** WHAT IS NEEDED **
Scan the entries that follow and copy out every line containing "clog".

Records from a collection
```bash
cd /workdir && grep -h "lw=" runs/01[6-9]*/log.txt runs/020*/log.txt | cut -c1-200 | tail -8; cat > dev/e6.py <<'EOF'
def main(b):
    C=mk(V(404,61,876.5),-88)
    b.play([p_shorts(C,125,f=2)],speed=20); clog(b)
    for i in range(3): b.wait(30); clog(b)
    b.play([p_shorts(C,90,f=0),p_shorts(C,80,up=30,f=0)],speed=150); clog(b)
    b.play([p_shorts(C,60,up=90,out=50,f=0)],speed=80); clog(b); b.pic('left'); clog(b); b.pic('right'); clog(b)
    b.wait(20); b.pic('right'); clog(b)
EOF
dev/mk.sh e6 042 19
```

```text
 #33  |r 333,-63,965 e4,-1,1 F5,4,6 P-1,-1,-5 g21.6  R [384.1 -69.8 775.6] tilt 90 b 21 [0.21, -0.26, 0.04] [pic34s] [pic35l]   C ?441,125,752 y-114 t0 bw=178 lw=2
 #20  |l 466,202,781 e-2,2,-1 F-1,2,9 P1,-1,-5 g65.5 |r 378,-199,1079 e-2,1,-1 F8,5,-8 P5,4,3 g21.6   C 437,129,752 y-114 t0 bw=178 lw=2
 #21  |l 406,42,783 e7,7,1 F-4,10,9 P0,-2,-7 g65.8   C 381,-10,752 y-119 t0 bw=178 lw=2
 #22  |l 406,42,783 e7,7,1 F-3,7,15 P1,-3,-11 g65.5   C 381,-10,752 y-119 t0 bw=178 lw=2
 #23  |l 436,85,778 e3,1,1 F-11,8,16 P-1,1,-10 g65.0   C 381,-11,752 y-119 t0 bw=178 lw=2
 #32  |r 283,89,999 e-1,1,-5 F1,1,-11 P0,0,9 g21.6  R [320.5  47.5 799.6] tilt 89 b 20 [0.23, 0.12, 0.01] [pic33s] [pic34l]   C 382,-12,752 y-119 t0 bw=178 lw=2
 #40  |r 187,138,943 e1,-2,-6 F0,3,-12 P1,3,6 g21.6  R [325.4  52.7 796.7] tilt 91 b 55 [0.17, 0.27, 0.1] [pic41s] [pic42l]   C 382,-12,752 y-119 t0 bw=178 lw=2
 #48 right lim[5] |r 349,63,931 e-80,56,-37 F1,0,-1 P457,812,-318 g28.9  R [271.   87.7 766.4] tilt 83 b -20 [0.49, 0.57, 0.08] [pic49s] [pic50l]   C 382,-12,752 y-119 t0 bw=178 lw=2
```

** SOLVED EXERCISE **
    b.play([p_shorts(C,125,f=2)],speed=20); clog(b)
    for i in range(3): b.wait(30); clog(b)
    b.play([p_shorts(C,90,f=0),p_shorts(C,80,up=30,f=0)],speed=150); clog(b)
    b.play([p_shorts(C,60,up=90,out=50,f=0)],speed=80); clog(b); b.pic('left'); clog(b); b.pic('right'); clog(b)
    b.wait(20); b.pic('right'); clog(b)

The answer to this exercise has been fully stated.